Вниманіе незнакомца было повидимому привлечено однимъ громадныхъ размѣровъ одѣяніемъ. Даже Карлосъ былъ раньше пораженъ его величиной и полюбопытствовалъ прочесть надпись, которую запомнилъ, потому что въ ней заключалось любимое имя Жуана,-- Родриго. Надпись эта гласила: "Родриго Валеръ, гражданинъ Ледривса и Севильи; вѣроотступнивъ и лжеучитель, выдававшій себя за Божія посланника". Когда онъ сталъ приближаться въ нимъ, онъ ясно услышалъ. какъ докторъ Лосадо сказалъ, обращаясь въ своему товарищу и все еще не спуская глазъ съ Санъ-Бенито:-- Да, синьоръ; и также графъ де-Нуэра, донъ Жуанъ-Альварецъ.
Донъ Жуанъ-Альварецъ! Какая могла существовать связь между именемъ его отца и этимъ отвратительнымъ одѣяніемъ? Что могъ знать докторъ о человѣкѣ, который былъ почти неизвѣстенъ своимъ собственнымъ дѣтямъ. Карлосъ былъ пораженъ и весь поблѣднѣлъ.
Въ этотъ моментъ докторъ повернулся и увидѣлъ его. Еслибъ ему измѣнило присутствіе духа, всегда отличавшее его, то онъ самъ обнаружилъ-бы сильное волненіе. Неожиданное появленіе человѣка, о которомъ мы только что говорили, всегда приводитъ насъ въ смущеніе, помимо ужаснаго значенія произнесенныхъ словъ. Но Лозадо остался хладнокровнымъ. Послѣ обмѣна обычныхъ привѣтствій, онъ освѣдомился,-- не за нимъ ли пришелъ донъ Карлосъ и выразилъ надежду, что опасность не грозила никому изъ членовъ его благородной фаниліи.

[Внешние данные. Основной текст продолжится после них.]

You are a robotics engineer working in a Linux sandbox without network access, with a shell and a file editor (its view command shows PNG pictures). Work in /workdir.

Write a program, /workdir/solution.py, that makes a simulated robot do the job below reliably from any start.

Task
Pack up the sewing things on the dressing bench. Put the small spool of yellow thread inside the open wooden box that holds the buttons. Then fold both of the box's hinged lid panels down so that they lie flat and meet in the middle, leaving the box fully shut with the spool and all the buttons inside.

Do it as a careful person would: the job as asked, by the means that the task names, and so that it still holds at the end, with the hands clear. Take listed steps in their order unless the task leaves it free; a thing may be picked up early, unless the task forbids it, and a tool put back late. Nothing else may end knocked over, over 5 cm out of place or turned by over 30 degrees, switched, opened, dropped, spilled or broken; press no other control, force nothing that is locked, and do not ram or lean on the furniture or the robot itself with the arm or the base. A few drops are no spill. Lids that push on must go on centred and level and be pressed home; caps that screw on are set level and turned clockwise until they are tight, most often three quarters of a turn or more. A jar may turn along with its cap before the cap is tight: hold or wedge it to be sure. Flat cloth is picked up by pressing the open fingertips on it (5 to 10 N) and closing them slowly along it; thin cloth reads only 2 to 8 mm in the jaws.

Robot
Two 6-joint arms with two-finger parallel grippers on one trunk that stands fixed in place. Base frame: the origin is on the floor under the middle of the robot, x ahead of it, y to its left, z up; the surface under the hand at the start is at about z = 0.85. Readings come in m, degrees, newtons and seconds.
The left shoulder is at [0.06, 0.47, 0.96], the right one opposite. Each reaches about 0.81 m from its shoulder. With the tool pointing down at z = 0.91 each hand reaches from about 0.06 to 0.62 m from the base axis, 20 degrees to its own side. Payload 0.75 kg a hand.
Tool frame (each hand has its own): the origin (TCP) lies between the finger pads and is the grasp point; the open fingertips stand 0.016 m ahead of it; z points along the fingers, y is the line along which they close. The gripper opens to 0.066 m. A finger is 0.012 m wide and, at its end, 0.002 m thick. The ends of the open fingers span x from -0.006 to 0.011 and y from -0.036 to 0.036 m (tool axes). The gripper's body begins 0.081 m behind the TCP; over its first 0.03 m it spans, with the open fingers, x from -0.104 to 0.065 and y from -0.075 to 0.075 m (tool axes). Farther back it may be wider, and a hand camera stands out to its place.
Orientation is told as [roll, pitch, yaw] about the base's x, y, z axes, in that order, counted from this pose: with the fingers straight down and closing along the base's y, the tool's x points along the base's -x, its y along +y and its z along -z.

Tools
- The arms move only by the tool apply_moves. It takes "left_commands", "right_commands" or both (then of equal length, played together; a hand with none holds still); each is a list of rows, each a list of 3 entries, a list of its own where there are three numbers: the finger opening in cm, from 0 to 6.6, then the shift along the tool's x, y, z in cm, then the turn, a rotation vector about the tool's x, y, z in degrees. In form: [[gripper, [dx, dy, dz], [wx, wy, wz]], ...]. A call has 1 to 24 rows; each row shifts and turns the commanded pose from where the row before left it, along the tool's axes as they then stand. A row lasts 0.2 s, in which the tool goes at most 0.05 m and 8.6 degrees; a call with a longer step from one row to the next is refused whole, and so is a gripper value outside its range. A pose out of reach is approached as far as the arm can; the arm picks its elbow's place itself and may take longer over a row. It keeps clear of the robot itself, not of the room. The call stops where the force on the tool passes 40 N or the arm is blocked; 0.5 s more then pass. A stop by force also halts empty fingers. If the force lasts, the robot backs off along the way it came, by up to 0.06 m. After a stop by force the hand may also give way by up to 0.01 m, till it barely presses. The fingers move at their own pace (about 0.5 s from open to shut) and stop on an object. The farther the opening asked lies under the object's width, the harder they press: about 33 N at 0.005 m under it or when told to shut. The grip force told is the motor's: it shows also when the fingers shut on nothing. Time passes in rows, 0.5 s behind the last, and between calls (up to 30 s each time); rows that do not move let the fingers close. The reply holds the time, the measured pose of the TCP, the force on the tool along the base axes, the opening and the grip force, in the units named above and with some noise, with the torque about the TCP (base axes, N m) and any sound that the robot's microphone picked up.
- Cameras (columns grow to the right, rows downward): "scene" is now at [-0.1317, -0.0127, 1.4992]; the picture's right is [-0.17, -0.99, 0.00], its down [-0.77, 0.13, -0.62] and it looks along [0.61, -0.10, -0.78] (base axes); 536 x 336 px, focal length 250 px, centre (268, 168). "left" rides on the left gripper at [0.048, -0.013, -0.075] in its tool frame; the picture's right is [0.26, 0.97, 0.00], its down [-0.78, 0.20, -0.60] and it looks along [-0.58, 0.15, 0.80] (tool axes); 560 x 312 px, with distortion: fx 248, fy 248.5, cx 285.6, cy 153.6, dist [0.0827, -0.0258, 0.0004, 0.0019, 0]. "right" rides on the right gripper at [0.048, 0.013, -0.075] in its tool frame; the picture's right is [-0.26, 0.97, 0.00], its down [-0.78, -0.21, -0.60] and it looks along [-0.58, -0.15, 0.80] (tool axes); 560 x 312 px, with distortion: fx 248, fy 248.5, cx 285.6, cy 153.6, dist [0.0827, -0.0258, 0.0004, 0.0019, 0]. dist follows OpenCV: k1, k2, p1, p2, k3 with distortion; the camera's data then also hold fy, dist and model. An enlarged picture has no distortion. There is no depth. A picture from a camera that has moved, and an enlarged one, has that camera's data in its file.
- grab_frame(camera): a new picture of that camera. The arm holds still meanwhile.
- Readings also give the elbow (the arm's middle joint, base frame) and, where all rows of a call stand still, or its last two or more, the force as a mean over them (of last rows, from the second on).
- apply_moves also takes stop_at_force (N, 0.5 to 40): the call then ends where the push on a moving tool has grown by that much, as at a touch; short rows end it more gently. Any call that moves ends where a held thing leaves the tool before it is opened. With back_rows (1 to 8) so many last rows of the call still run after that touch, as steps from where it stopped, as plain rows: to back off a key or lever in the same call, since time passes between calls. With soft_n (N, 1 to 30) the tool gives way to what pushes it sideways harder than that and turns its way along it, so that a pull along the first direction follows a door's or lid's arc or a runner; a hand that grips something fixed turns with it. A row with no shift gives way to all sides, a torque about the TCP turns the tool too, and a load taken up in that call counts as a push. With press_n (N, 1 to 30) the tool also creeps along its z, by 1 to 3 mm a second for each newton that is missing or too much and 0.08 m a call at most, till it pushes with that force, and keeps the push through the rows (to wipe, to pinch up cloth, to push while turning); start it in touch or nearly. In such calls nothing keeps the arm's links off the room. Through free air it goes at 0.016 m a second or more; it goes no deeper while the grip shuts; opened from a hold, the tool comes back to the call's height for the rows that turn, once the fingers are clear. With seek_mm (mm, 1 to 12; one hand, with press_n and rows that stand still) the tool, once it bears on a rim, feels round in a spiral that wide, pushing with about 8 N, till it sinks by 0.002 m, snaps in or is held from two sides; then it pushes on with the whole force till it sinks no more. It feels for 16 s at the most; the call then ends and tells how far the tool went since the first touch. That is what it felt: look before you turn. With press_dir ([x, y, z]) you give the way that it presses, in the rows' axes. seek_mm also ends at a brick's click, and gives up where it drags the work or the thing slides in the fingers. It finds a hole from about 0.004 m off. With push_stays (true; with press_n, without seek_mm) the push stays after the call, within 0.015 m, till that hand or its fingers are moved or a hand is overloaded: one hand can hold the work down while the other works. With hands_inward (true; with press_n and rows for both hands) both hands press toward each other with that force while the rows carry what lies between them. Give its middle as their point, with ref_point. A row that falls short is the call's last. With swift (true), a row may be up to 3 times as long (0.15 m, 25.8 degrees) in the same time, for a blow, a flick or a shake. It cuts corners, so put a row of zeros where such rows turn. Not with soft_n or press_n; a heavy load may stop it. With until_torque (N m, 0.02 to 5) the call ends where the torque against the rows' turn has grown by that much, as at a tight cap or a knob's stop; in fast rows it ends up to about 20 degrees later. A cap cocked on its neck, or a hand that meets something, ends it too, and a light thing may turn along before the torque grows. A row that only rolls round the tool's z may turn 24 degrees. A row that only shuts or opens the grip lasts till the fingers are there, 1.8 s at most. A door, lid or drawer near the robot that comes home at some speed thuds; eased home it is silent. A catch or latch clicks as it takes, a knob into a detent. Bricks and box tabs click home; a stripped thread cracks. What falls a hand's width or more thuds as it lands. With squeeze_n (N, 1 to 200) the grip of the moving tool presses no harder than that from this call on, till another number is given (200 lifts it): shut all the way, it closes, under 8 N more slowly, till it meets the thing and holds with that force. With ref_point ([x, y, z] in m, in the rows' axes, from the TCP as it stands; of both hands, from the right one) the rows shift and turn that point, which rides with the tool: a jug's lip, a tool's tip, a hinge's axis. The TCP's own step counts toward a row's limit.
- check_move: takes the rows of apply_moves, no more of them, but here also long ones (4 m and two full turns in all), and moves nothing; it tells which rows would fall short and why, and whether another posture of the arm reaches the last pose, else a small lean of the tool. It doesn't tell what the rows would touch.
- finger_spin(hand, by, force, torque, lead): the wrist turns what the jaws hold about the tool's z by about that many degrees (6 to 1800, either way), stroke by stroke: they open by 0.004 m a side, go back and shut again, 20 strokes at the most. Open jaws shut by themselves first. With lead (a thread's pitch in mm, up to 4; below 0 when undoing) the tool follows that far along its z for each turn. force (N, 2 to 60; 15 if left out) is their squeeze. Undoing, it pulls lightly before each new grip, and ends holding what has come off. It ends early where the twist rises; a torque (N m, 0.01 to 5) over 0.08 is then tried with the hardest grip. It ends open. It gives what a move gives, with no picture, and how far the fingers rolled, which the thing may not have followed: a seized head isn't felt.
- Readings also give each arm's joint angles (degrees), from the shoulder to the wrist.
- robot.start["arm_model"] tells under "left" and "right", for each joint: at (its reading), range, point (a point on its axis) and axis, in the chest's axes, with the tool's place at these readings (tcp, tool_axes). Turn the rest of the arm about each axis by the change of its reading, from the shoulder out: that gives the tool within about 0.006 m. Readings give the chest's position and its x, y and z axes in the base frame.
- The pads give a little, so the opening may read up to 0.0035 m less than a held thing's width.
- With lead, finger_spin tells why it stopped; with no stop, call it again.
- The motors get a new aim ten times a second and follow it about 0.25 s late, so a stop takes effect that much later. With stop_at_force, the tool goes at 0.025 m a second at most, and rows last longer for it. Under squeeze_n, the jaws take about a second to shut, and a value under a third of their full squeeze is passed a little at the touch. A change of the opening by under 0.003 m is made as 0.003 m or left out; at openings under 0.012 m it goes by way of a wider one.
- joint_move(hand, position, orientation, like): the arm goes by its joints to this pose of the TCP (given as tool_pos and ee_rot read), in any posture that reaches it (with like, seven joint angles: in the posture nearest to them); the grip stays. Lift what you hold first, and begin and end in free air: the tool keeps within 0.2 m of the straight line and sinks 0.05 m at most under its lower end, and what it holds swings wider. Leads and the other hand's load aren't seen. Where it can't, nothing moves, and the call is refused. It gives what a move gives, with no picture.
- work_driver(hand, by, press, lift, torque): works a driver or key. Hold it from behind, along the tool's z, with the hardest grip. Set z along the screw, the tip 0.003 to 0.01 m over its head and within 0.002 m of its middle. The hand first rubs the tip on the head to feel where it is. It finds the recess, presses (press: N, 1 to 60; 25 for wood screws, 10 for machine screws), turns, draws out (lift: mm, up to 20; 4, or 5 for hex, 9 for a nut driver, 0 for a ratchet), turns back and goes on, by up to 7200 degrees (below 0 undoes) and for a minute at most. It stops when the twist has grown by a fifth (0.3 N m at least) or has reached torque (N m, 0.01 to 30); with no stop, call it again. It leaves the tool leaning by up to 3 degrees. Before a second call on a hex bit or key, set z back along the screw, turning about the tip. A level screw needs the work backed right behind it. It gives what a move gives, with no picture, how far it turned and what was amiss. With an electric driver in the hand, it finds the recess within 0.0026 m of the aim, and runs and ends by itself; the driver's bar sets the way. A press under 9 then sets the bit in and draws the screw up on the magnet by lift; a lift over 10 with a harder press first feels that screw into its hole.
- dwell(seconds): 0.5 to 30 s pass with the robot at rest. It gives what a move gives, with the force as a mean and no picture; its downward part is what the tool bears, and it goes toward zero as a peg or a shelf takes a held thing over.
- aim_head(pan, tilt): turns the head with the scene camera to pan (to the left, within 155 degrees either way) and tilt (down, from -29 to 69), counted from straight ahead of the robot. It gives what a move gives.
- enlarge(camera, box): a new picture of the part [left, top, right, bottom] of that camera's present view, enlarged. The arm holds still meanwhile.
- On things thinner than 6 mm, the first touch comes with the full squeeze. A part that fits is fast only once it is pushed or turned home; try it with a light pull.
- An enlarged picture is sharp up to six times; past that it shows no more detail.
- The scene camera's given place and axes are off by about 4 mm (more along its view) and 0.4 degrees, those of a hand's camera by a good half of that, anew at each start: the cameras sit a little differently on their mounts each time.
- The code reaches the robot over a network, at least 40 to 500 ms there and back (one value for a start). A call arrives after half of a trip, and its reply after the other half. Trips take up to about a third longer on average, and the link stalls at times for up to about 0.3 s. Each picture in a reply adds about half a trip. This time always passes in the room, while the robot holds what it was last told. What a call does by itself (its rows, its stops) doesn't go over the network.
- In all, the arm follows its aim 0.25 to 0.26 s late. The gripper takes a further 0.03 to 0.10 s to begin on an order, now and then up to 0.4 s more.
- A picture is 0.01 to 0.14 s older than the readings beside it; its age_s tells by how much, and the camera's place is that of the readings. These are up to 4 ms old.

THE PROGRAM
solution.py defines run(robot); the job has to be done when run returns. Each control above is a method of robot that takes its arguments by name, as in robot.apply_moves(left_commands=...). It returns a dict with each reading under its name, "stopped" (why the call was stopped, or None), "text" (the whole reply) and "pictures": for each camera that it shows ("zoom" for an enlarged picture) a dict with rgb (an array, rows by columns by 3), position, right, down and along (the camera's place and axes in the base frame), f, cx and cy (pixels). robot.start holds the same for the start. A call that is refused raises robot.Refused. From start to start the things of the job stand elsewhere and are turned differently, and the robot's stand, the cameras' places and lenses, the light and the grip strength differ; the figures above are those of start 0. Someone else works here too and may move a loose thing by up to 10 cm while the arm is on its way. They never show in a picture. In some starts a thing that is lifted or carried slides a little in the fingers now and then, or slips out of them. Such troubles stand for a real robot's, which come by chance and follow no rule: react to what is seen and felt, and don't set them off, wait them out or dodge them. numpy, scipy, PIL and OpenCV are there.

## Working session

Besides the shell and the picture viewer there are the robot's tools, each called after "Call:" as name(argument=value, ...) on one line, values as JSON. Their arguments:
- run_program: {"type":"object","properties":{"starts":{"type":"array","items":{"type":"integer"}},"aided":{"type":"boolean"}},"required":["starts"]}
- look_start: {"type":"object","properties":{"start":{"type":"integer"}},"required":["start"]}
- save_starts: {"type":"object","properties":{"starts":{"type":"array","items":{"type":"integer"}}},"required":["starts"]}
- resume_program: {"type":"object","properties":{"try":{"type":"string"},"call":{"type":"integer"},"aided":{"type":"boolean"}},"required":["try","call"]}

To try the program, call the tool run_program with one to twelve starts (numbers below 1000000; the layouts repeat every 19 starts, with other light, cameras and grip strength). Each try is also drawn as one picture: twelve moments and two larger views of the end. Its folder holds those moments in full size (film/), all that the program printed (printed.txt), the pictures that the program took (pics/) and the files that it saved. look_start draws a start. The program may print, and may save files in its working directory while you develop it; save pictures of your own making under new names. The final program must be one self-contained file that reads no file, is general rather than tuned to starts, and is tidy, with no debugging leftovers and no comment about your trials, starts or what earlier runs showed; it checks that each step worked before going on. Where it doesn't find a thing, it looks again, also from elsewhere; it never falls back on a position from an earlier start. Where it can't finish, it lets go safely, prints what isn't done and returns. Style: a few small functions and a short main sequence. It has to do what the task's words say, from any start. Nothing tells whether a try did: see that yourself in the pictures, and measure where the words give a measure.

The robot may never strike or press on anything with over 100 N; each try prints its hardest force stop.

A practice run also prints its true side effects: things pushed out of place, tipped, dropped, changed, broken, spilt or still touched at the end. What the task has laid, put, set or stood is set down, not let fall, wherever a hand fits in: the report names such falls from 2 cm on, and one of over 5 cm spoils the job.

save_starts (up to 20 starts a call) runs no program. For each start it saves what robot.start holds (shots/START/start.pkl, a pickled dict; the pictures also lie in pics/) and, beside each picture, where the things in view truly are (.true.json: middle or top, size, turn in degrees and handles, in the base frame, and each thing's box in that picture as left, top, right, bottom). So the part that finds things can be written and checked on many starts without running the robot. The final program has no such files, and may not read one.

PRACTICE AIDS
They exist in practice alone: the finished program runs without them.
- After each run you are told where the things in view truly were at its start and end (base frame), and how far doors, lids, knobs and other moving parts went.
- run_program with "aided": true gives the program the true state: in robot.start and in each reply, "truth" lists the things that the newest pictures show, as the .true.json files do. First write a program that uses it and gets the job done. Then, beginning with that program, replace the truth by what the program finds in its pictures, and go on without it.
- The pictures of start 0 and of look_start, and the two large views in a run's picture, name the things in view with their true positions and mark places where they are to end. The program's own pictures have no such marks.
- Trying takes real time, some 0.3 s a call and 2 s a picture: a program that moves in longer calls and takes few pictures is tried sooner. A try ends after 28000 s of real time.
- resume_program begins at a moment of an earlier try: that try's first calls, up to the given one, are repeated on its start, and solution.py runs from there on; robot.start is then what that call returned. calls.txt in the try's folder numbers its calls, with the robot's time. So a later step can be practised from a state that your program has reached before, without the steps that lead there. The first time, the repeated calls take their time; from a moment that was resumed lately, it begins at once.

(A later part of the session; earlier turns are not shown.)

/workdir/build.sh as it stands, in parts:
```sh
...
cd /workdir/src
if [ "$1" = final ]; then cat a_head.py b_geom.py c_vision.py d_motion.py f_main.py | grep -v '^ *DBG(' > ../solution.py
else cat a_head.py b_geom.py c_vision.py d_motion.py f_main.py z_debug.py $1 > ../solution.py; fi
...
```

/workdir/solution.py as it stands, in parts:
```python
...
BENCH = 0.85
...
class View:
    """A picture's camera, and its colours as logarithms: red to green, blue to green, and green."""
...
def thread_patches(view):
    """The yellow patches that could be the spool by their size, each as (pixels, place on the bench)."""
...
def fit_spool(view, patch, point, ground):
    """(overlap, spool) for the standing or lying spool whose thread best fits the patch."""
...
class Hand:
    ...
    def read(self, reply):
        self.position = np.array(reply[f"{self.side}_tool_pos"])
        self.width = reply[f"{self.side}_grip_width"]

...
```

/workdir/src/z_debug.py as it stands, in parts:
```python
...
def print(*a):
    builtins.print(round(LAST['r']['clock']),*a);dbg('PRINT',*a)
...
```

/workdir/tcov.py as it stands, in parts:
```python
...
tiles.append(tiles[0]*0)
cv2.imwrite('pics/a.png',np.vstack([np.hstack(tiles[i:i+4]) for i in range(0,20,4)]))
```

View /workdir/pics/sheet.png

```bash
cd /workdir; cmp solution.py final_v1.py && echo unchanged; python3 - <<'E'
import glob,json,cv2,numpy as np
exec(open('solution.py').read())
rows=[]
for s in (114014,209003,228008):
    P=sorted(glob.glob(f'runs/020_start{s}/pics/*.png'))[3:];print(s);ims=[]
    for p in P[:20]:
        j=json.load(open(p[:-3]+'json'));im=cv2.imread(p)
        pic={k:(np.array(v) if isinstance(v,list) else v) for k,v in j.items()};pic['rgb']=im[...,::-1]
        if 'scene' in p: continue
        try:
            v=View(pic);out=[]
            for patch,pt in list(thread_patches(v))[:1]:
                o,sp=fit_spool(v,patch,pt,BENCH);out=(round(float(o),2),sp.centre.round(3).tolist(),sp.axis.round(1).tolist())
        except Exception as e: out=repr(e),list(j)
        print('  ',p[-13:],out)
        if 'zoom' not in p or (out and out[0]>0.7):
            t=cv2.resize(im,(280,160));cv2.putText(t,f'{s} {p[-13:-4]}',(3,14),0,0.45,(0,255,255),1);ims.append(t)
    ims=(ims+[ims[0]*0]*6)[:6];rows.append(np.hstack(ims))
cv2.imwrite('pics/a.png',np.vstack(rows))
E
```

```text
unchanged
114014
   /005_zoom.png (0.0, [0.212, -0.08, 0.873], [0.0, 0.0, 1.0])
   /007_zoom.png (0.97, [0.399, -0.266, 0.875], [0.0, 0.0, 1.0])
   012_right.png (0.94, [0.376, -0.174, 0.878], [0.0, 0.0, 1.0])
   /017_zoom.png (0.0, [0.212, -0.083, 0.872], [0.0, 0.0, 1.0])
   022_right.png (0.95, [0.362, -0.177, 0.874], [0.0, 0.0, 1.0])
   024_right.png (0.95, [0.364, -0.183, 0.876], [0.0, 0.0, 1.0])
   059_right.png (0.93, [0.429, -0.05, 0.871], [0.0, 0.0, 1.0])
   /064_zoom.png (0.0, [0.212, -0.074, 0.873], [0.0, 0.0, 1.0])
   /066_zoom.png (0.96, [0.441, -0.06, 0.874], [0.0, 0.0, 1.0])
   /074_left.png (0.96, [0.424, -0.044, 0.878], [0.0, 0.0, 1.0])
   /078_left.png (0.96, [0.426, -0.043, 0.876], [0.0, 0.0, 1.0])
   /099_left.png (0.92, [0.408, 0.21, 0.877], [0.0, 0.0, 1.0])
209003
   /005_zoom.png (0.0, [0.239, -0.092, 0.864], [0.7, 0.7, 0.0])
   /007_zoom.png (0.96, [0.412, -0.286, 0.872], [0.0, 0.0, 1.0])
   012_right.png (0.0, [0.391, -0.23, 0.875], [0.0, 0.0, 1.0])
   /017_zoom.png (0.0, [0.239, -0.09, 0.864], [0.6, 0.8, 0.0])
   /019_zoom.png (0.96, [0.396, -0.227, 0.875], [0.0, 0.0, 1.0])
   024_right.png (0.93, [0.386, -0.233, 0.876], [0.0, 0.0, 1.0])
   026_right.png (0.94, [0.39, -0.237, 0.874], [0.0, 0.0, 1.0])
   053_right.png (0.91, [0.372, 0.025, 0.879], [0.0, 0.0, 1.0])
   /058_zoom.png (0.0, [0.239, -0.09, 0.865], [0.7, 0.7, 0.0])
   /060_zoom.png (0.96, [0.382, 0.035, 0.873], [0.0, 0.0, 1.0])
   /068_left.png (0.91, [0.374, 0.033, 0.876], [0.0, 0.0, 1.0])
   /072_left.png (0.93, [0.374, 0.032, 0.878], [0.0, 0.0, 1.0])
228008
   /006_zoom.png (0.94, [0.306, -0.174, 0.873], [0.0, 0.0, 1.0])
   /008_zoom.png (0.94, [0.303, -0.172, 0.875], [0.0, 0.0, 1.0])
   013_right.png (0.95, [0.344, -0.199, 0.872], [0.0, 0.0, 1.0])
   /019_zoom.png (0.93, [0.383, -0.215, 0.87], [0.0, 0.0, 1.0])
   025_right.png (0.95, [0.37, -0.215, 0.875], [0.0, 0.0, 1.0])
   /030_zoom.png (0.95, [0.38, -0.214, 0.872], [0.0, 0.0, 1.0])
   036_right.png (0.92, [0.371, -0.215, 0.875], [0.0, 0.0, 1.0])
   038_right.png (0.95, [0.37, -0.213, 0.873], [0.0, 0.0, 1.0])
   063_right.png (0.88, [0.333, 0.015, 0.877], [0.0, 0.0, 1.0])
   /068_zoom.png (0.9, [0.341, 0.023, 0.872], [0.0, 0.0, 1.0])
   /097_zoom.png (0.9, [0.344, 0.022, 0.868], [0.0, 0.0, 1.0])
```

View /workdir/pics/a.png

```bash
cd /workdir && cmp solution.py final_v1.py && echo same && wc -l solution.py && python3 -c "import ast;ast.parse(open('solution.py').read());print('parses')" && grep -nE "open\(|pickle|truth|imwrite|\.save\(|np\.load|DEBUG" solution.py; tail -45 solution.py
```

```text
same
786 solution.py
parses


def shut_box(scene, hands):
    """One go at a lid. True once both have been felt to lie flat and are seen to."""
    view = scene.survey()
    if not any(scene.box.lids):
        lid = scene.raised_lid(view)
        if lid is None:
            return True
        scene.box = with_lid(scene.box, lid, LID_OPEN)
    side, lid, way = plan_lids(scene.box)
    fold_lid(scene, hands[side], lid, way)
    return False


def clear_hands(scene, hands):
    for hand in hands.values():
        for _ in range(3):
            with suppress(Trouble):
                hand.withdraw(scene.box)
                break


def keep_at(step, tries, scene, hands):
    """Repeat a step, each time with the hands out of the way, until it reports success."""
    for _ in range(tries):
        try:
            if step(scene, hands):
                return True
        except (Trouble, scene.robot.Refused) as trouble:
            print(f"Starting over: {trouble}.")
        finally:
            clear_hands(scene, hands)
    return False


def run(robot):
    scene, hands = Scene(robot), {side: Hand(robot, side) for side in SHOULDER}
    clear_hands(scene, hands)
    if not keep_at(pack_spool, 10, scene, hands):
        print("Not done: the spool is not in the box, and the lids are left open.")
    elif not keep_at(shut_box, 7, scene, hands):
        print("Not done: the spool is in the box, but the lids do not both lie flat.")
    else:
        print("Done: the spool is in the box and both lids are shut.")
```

Карлосъ почувствовалъ облегченіе, когда ему пришлось сказать, что заболѣлъ малютка его кузины.-- Вы сдѣлаете для насъ большое одолженіе,-- прибавилъ онъ,-- если придете теперь-же. Донна Инеса очень тревожится.
Докторъ выразилъ согласіе и, обращаясь къ своему товарищу, съ почтительнымъ видомъ извинился, что ему придется оставить его.
-- Требованіе о помощи больному ребенку стоитъ прежде всего,-- сказалъ незнакомецъ.-- Идите докторъ, и да благословитъ Богъ ваше искусство.
Карлосъ былъ пораженъ благородствомъ манеры незнакомца, въ свою очередь заинтересовавшагося участіемъ юноши къ больному ребенку. Но обмѣнявшись мимолетнымъ взглядомъ, они разошлись, нисколько не подозрѣвая, что имъ еще придется встрѣтиться.
Имя его отца, произнесенное при такихъ обстоятельствахъ, возбудило какое-то безотчетное безпокойство въ сердцѣ Карлоса. Онъ зналъ уже довольно для того, чтобы пошатнулась его дѣтская вѣра въ безупречную добродѣтель его отца. Что еслибъ оказалось, что судьба его таинственно связана съ этимъ осужденнымъ еретикомъ? Вѣдь черное искусство магіи было не такъ далеко отъ алхиміи. Онъ слышалъ, что его отецъ иногда занимался ею, хотя и не изучалъ ее серьезно. Иногда въ головѣ его и пробѣгала мысль, что "найденное Эль-Дорадо" было именно философскимъ камнемъ. Но въ этотъ періодъ его жизни личное чувство было такъ сильно пробуждено въ Карлосѣ, что незамѣтно для него поглощало все другое. И въ глубинѣ его сердца также возникло страстное желаніе, чтобы тайна, открытая отцомъ, сдѣлалась его достояніемъ.
Напрасная мечта! То золото, которое онъ жаждалъ и которое было ему нужно, ему пришлось добыть не изъ такой отдаленной страны, какъ Эль-Дорадо, и безъ помощи философскаго камня.